Unerwünschte Arzneimittelwirkungen (UAW)
Synonym
Definition
- Diejenigen, nicht erwünschten, Wirkungen, die bei einem Arzneimittel
neben der erwünschten, therapeutisch eingesetzten, Hauptwirkung auftreten
können und zu Beschwerden, Krankheiten und in schweren Fällen auch zum
Tode führen können.
Ursachen
Überdosierung
- Durch die Applikation des Arzneistoffs in zu hoher Dosierung, wird
nicht nur die erwünschte Hauptwirkung erreicht, sondern es kommt auch
zu einer Beeinflussung anderer Körperfunktionen.

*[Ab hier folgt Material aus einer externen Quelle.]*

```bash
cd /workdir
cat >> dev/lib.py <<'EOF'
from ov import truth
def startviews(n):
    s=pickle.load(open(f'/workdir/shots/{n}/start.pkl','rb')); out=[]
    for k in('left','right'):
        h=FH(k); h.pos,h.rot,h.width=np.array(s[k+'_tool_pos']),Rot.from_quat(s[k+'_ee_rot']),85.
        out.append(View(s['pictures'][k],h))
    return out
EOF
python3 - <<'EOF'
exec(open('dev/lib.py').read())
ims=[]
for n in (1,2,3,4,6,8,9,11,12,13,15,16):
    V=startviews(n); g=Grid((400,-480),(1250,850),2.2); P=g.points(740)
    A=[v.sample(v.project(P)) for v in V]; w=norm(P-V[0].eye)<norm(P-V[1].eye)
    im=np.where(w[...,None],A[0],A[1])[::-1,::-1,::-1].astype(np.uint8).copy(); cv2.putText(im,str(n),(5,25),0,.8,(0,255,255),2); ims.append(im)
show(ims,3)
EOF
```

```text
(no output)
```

- Der Abstand zwischen normaler Dosierung und Überdosierung, als
Intervall zwischen dem Eintreten der erwünschten therapeutischen
Wirkung und dem Auftreten toxischer Effekte, wird als
therapeutische
Breite bezeichnet.
- Diese kann patientenspezifisch verändert sein, z.B. bei genetischen
Polymorphismen bestimmter abbauender Enzyme oder einer erhöhten
Rezeptorexpression am Zielorgan.
- Aufgrund einer Überempfindlichkeit bestimmter Körperfunktionen beim
Patienten kommt es bereits bei normaler Dosierung zum Auftreten einer
unerwünschten Wirkung.
- Die wichtigsten diese Art der Ursache bedingenden Gründe liegen in der
genetischen Ausstattung, dem körperlichen Allgemeinzustand und dem
Alter des Patienten.
- So ist die Empfindlichkeit des Atemzentrums gegenüber
Morphin
bei Patienten mit chronischer Lungenerkrankung, bei Neugeborenen
oder unter der Einwirkung anderer atemdepressiver Stoffe deutlich
erhöht.
- Bei Patienten mit genetisch bedingtem
Glucose-6-phosphat-Dehydrogenase-Mangel ist z.B. beim Einsatz von
Sulfamethoxazol
bereits bei sonst normaler Dosierung mit einer
Hämolyse
zu rechnen.
- Weitere für eine erhöhte Empfindlichkeit häufig
verantwortliche genetische Ursachen sind:
- Defekt der Pseudocholinesterase
- Hepatische Porphyrie
- Maligne Hyperthermie
- Methämoglobin-Reduktase-Mangel
- Polymorphismen bei Enzymen des Cytochrom-P450-Systems
- Polymorphismus der N-Acetyltransferase ("Langsam-Acetylierer")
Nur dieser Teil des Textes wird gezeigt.